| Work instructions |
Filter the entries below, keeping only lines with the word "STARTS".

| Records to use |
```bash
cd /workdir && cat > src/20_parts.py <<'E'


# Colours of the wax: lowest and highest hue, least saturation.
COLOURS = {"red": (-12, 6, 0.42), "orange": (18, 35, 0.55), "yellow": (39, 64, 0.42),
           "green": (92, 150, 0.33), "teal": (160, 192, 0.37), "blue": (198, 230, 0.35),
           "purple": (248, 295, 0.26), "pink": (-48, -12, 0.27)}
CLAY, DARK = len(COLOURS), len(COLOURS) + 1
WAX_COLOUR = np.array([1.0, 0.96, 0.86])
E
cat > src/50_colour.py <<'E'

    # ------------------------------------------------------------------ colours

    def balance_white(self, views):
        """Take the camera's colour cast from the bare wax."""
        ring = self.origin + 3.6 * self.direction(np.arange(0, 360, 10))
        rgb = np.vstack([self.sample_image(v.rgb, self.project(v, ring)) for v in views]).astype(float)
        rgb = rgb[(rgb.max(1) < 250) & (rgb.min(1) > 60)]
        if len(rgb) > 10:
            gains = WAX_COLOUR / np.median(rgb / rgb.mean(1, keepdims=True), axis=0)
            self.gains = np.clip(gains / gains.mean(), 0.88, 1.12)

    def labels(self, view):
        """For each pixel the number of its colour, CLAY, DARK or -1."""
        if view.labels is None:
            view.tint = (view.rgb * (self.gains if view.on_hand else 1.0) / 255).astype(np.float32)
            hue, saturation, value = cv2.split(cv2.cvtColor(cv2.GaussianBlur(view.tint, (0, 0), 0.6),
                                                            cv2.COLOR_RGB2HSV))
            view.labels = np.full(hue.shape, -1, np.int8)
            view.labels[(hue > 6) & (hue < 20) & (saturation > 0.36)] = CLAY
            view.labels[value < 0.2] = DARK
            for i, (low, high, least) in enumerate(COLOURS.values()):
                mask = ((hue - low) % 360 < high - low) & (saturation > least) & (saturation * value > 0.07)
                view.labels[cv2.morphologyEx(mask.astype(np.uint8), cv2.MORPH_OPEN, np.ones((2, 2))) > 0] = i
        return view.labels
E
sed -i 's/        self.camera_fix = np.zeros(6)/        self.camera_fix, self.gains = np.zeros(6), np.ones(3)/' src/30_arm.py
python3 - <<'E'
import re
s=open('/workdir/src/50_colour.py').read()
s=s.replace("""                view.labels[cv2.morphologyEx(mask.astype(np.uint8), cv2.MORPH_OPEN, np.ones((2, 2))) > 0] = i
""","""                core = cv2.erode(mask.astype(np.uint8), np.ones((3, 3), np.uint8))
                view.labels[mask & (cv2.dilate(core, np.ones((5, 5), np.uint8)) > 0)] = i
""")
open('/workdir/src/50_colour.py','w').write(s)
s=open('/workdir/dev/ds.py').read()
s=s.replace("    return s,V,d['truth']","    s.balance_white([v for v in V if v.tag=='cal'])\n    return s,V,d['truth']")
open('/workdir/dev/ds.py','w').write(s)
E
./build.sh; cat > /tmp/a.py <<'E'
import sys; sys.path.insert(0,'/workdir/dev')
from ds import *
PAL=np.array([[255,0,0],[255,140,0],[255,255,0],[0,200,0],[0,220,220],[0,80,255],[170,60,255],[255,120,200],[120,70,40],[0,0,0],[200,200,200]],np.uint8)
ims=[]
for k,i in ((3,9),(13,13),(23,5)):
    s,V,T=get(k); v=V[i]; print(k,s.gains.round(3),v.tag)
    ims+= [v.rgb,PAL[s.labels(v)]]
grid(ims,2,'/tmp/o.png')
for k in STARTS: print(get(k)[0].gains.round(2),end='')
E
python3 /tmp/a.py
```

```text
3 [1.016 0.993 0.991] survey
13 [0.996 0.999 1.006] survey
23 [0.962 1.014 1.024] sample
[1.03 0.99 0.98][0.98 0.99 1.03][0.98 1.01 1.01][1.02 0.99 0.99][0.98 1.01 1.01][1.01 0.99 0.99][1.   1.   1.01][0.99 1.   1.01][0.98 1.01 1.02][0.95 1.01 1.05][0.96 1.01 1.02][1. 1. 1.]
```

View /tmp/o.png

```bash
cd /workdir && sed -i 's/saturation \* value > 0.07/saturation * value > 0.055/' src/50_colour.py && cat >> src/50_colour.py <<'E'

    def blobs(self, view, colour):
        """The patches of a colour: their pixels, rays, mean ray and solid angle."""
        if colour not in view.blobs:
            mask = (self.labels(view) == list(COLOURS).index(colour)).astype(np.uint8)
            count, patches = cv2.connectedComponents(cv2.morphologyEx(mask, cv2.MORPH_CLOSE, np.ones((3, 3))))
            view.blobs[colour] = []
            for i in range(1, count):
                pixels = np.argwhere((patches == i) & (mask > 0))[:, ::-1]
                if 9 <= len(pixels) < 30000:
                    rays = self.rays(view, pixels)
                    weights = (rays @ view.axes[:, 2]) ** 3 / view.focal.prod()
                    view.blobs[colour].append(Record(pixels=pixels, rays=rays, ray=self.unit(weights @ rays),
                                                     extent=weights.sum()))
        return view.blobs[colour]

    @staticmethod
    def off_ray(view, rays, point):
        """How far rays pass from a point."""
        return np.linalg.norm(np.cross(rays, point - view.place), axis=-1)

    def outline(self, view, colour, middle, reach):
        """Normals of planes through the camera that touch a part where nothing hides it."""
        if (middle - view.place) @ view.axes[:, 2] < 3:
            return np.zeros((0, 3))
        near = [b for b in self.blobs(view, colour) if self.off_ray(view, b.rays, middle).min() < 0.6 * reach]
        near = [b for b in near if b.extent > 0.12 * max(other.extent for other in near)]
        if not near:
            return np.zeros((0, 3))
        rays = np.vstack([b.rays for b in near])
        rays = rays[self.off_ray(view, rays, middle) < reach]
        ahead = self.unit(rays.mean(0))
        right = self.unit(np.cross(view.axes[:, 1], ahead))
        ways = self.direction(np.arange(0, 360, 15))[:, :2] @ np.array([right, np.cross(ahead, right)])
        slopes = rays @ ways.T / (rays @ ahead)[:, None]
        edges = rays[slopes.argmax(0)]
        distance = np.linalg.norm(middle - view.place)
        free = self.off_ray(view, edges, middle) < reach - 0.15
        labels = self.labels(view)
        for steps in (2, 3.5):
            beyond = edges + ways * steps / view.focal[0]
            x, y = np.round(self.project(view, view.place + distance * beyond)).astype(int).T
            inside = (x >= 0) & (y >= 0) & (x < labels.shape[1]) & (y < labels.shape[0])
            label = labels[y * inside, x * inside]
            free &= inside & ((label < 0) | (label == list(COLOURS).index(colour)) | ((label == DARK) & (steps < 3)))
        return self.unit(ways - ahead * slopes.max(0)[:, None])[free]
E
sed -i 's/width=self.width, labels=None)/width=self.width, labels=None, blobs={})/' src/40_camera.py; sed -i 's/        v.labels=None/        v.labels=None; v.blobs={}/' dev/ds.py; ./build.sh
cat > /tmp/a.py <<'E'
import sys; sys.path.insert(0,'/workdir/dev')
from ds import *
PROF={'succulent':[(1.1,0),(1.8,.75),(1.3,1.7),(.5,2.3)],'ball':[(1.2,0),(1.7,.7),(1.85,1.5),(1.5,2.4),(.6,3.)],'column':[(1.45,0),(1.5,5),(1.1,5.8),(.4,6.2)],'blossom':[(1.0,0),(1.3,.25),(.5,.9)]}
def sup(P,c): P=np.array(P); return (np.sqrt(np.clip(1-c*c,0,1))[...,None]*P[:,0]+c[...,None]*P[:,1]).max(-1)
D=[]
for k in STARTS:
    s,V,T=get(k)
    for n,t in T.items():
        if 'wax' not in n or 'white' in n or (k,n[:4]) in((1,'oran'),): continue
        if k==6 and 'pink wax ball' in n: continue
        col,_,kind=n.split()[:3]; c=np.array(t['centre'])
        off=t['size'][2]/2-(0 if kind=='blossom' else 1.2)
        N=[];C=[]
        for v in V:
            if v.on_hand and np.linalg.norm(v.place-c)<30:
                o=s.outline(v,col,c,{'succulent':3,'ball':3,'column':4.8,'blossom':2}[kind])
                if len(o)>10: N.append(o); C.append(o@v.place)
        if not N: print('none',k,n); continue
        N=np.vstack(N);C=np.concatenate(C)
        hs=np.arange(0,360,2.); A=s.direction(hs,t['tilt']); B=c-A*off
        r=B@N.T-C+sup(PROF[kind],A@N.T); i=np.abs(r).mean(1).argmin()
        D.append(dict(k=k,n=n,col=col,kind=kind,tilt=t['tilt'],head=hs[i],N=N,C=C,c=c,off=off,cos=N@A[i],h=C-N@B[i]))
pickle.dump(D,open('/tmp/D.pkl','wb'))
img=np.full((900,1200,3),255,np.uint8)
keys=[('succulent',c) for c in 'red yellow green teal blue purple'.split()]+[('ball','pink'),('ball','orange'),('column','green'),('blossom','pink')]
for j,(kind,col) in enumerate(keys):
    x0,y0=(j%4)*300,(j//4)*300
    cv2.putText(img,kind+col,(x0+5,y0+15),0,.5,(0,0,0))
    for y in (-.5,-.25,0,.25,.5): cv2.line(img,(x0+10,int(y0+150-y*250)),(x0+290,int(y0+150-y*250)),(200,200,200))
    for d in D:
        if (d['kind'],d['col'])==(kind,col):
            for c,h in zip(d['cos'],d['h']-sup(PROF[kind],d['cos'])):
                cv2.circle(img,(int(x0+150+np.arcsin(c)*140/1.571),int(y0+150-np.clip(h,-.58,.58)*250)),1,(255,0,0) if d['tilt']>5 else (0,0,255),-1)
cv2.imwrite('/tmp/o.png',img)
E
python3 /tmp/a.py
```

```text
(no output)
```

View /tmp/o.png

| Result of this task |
for k in STARTS: print(get(k)[0].gains.round(2),end='')
for k in STARTS:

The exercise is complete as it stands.